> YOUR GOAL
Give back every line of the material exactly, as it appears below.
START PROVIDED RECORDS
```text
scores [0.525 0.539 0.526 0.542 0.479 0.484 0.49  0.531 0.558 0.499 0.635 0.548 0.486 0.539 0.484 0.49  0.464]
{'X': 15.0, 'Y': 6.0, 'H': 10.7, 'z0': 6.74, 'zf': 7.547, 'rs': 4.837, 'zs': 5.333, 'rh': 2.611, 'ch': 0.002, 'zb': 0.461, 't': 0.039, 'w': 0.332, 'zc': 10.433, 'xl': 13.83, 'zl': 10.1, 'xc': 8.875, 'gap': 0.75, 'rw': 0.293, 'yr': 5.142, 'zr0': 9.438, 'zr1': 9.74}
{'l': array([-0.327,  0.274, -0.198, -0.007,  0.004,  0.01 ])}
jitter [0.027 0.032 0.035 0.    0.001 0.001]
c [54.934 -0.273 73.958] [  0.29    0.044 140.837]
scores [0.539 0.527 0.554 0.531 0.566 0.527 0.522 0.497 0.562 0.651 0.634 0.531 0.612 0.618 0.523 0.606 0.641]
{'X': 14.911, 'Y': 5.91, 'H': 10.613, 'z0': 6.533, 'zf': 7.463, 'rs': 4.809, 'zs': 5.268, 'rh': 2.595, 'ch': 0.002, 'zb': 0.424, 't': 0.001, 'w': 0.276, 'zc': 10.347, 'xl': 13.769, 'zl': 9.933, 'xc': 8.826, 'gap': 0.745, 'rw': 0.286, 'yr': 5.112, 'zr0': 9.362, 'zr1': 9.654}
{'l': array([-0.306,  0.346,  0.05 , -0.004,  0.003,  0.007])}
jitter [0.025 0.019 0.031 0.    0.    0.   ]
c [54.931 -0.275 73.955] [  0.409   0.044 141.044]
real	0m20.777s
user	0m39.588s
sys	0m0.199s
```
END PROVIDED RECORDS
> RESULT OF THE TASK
```text
scores [0.525 0.539 0.526 0.542 0.479 0.484 0.49  0.531 0.558 0.499 0.635 0.548 0.486 0.539 0.484 0.49  0.464]
{'X': 15.0, 'Y': 6.0, 'H': 10.7, 'z0': 6.74, 'zf': 7.547, 'rs': 4.837, 'zs': 5.333, 'rh': 2.611, 'ch': 0.002, 'zb': 0.461, 't': 0.039, 'w': 0.332, 'zc': 10.433, 'xl': 13.83, 'zl': 10.1, 'xc': 8.875, 'gap': 0.75, 'rw': 0.293, 'yr': 5.142, 'zr0': 9.438, 'zr1': 9.74}
{'l': array([-0.327,  0.274, -0.198, -0.007,  0.004,  0.01 ])}
jitter [0.027 0.032 0.035 0.    0.001 0.001]
c [54.934 -0.273 73.958] [  0.29    0.044 140.837]
scores [0.539 0.527 0.554 0.531 0.566 0.527 0.522 0.497 0.562 0.651 0.634 0.531 0.612 0.618 0.523 0.606 0.641]
{'X': 14.911, 'Y': 5.91, 'H': 10.613, 'z0': 6.533, 'zf': 7.463, 'rs': 4.809, 'zs': 5.268, 'rh': 2.595, 'ch': 0.002, 'zb': 0.424, 't': 0.001, 'w': 0.276, 'zc': 10.347, 'xl': 13.769, 'zl': 9.933, 'xc': 8.826, 'gap': 0.745, 'rw': 0.286, 'yr': 5.112, 'zr0': 9.362, 'zr1': 9.654}
{'l': array([-0.306,  0.346,  0.05 , -0.004,  0.003,  0.007])}
jitter [0.025 0.019 0.031 0.    0.    0.   ]
c [54.931 -0.275 73.955] [  0.409   0.044 141.044]
real	0m20.777s
user	0m39.588s
sys	0m0.199s
```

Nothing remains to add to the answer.